2008 GWEN HARWOOD POETRY PRIZE
JUDGES’ REPORT by ROBYN ROWLAND AND JOHN FOULCHER
We were surprised this year to read so many poems from country Australia, some focusing on the drought, but many about the ways in which rural Australia has shifted in perspective as older people passed away. There were also some notable poems about the way cities are devouring the countryside.
As always, there were poems that dealt with the ‘stuff of poetry’ – war (mainly about the 2nd World War), love, death, relationships, illness – and sometimes joy! There were also many nature poems, though most of these did not reach the final selection because they were undeveloped in that the focus on a flower or a place did not lead the reader into an extension of meaning to be gained from those observations. Some poems were too didactic – instructing the reader on how to live life or what they should think or feel about a subject. Some dealt in dry abstracts as they pondered rather than demonstrated emotional experience. Many had too many rhetorical questions – a risk in a poem. Strangely, most poets did not make use of the 100 line limit which enables a poem to create strong narrative or a sinewy depth; some were very short.

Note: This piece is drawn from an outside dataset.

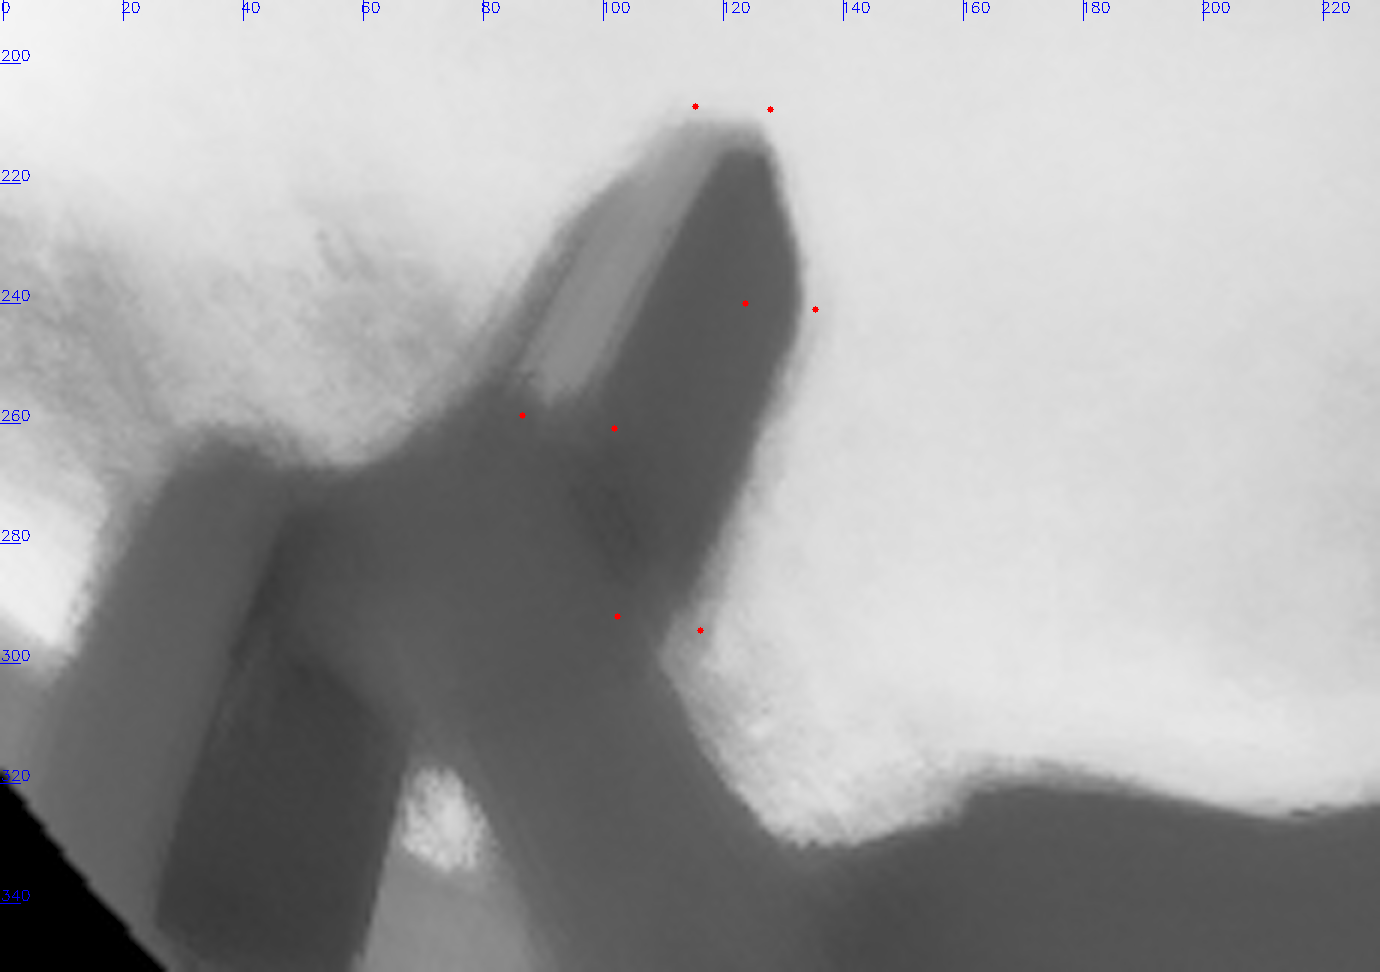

Sorting a large number of poems is always challenging. Many were clearly not poetry. Often the poems merely told stories or stated the writer’s views about the ‘big’ issues in life. They were not transformed into poetry and needed more work. They were also sometimes very descriptive but with no real intention in them. But we did have a first ‘shortlist’ of about 40 strong poems (from 250 sent in) to consider, and came to our last 25 poems pretty much in synchrony. Many of the poems in this last list were strong contenders and then we had to nick-pit to slowly cut out those that had enough of a flaw in them to help us to arrive at the last six. All of those 25 poems were clearly publishable work.
As judges this year, we were looking for poems that explored an original image or idea, that struck true in feeling, that were well crafted, using either form or image or rhythm to lift the work beyond prose. We felt the poems we were looking for needed to leave the reader changed in some way – emotionally, intellectually or ideally both. We wanted the poem to draw us into the experience rather than tell us about it. We re-read the leading six poems many times and finally read them out loud to each other. The final four are as follows:
The winning poem, Drawing in the Birth Room by Angela Malone (NSW), is a poem that could not be bypassed. There is a deep loveliness in it as it draws the line of a birth into the lines of a life. The poem is simple, unpretentious and without a stumble or jarring word. The idea that the child was drawing before birth, the places and experiences that the mother was living, is woven back into itself, as, three years later, the child draws her watery first landscape. The miracle of life unfolding is shown, not said, and the love that emanates from it is powerful. The poem untangles itself from a simple, prosaic introduction, the lines unfurling towards a lyrical intensity that belies the apparent ordinariness of the experience. Its exuberance overwhelms the reader, and it swells towards the inevitability of its final lines.